К счастью, я всего этого не понимал в конце августа, иначе мне вряд ли хватило бы смелости отважиться на последовавшие действия; даже Нгуен Ван Тхиеу, вероятно, улавливал все это весьма туманно. На самом деле он и я танцевали менуэт, старательно избегая реальных проблем, вежливо делая вид, что продолжаем сохранять партнерство, по своей сути не дающее никаких результатов в традиционных, а отныне не играющих никакой роли, формах. Нгуен Ван Тхиеу, конечно, осложнял дела тем, что никогда не обозначал четко свои возражения. Вместо этого, как и Ле Дык Тхо в Париже, он мыслил скрыто, традиционно по-вьетнамски, и с культурным высокомерием, отягощенным французским картезианством с его реализмом и скептицизмом, который определял любой отход от абстрактных, провозглашенных в одностороннем порядке принципов непреодолимой ошибкой.
Я покинул Сайгон с ложным чувством того, что состоялось взаимопонимание. Нгуен Ван Тхиеу и я решили, что мы уладим несколько оставшихся разногласий в отношении нашего проекта предложения путем обмена посланиями через Банкера. Впереди было много времени – почти четыре недели до моей следующей встречи 15 сентября.
Вместо этого Нгуен Ван Тхиеу надолго замолчал; мы ничего от него не получали. А Хоанг Дык Ня начал играть свои маленькие игры со СМИ. После того что мы пережили во время наших внутренних дебатов из-за Сайгона, мы, наверное, были сверхчувствительны к нападкам на наши мотивации, которые во все больших количествах проникали в сайгонскую прессу из канцелярии этого возмутительного человека Ня. Конечно, их отношение к Эллсуорту Банкеру, который в то время, будучи в возрасте за 70 лет, просидел в Сайгоне пять лет, было на грани безобразного. Запросы Банкера на встречу с Нгуен Ван Тхиеу оставались без ответа или удовлетворялись с таким опозданием, что тема беседы теряла актуальность. Например, мы пригласили Банкера прибыть 31 августа в Гонолулу, где Никсон встречался с новым японским премьер-министром Какуэем Танакой. Цель заключалась в том, чтобы провести обзор моих переговоров с Ле Дык Тхо. Банкер должен был проконсультироваться с южными вьетнамцами, чтобы узнать их мнение. Я надеялся использовать эту возможность для того, чтобы завершить проект предложения, которое следовало вручить 15 сентября. Но, несмотря на неоднократные усилия, Банкер так и не смог получить аудиенцию у Нгуен Ван Тхиеу своевременно. Не ответил Сайгон и на наши комментарии на переданный от Нгуен Ван Тхиеу меморандум, которые мы передали телеграммой с самолета 19 августа.

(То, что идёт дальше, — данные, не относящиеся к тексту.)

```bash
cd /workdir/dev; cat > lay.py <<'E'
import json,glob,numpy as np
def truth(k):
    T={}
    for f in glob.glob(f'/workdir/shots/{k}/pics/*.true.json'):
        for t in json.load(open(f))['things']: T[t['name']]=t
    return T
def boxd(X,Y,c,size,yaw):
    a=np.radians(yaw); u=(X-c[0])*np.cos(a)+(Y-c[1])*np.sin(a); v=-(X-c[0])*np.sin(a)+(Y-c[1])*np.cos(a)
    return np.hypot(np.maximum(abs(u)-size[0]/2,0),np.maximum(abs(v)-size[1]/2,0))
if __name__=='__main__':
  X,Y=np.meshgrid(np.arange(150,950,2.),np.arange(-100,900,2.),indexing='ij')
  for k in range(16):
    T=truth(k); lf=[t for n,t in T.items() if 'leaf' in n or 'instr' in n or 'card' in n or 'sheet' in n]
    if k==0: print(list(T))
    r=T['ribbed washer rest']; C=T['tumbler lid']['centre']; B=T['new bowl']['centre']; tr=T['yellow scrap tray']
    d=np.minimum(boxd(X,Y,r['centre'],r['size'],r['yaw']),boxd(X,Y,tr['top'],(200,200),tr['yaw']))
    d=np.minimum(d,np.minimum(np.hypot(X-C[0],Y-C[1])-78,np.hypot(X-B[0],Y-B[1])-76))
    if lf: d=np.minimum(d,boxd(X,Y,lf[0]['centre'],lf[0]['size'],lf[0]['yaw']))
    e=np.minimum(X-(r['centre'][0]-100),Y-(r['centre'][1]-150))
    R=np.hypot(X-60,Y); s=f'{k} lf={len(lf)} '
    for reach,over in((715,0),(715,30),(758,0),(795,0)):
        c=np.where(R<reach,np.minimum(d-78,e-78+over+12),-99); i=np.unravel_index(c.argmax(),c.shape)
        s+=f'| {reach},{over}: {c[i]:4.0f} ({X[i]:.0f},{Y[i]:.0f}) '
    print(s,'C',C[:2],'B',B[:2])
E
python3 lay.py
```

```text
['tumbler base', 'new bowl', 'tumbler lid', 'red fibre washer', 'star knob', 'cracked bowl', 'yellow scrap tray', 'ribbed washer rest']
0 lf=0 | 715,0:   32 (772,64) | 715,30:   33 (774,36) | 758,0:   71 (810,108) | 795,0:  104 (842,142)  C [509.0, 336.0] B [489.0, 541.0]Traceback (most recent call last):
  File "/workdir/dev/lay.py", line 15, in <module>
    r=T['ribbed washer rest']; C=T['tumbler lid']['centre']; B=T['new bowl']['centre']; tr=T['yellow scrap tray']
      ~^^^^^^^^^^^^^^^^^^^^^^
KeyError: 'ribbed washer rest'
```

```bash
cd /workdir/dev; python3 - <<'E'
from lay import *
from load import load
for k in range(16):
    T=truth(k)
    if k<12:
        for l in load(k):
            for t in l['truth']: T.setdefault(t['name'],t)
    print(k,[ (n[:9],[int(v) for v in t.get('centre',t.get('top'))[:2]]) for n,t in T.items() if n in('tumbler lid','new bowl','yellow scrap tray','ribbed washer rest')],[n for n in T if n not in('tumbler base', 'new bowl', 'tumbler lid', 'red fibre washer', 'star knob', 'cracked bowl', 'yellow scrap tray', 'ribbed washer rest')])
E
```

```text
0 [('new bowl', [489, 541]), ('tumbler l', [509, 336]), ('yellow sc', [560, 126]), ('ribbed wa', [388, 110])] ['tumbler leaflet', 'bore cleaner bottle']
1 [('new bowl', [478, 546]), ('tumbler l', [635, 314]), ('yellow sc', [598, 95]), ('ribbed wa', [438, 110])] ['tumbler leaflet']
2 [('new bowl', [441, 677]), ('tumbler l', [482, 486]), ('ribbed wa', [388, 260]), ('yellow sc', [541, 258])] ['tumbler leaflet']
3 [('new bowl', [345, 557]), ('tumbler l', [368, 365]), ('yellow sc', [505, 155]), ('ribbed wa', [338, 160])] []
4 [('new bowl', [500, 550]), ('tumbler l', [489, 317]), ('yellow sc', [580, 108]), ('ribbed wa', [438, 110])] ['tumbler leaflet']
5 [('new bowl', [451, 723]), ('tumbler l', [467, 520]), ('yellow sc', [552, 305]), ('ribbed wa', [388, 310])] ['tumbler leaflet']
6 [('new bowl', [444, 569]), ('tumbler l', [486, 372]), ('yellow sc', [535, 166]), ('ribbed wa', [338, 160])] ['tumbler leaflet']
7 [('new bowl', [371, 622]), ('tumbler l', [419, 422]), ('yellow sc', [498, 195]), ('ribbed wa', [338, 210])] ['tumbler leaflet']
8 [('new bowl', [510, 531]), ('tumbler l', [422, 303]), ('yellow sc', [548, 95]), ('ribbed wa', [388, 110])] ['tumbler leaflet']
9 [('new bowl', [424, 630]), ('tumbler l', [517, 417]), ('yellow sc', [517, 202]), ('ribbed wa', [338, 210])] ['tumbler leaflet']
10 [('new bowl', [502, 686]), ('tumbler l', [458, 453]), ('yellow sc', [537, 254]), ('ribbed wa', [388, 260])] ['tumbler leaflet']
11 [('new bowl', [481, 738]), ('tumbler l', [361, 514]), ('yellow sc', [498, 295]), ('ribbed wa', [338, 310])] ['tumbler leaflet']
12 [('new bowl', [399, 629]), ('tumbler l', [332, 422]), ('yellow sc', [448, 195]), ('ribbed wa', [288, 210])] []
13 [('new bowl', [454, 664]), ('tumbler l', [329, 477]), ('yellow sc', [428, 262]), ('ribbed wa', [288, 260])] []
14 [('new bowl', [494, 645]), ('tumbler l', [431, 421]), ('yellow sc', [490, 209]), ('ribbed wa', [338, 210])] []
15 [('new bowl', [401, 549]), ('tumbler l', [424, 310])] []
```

И вновь мы приняли большую часть выисканных Нгуен Пху Дыком «блох», включая те, которые, по нашему мнению, были более благоприятны для Ханоя, чем наш изначальный проект. (Мы не приняли, к примеру, предложенное Сайгоном изменение, которое выделяло пилотов из числа американских военнопленных, чтобы добиваться их более раннего освобождения. Мы не считали правильным делать различия между родами наших войск.) Но не в этом была суть проблемы. Как только мы решали одну проблему, так неутомимые Нгуен Пху Дык и Хоанг Дык Ня возникали с очередной «блохой». Главным яблоком раздора стало возражение Сайгона против предложенного нами состава комитета национального примирения. Различие зависело от пустякового вопроса: надо ли конкретно упоминать три его составные части, как мы предлагали, или о них следует упомянуть лишь в общих чертах, как того хотел Сайгон. (Интересующиеся аспиранты могут прочесть формулировки в примечаниях в конце книги.)6
На встрече на Гавайях Банкер подчеркнул в беседе с Никсоном и мной, что, по его мнению, мы на верном пути. Я сказал Банкеру, что мы рассчитываем на то, что он сообщит нам в том случае, если мы зайдем слишком далеко. Он был нашей совестью. «Мы шли на жертвы все эти годы не для того, чтобы сейчас предать и все сдать в одночасье, – сказал я ему. – Если вы считаете все это неразумным, мы отменим это. И мы заплатим любую цену, которая потребуется». Банкер подтвердил свое мнение, которое состояло в том, что наша политика разумна, только такая поистине и возможна. В качестве результата наших бесед с Банкером было выработано письмо Нгуен Ван Тхиеу, которое Никсон и подписал. В нем содержалось заверение Тхиеу в том, что «мы не станем сейчас делать того, что отказывались делать в предыдущие три с половиной года», то есть бросать Южный Вьетнам. Предложения, о которых идет речь, как утверждал Никсон, защитят интересы Сайгона, если они будут приняты противником, а если будут отвергнуты, усилят поддержку в Соединенных Штатах нашего общего дела.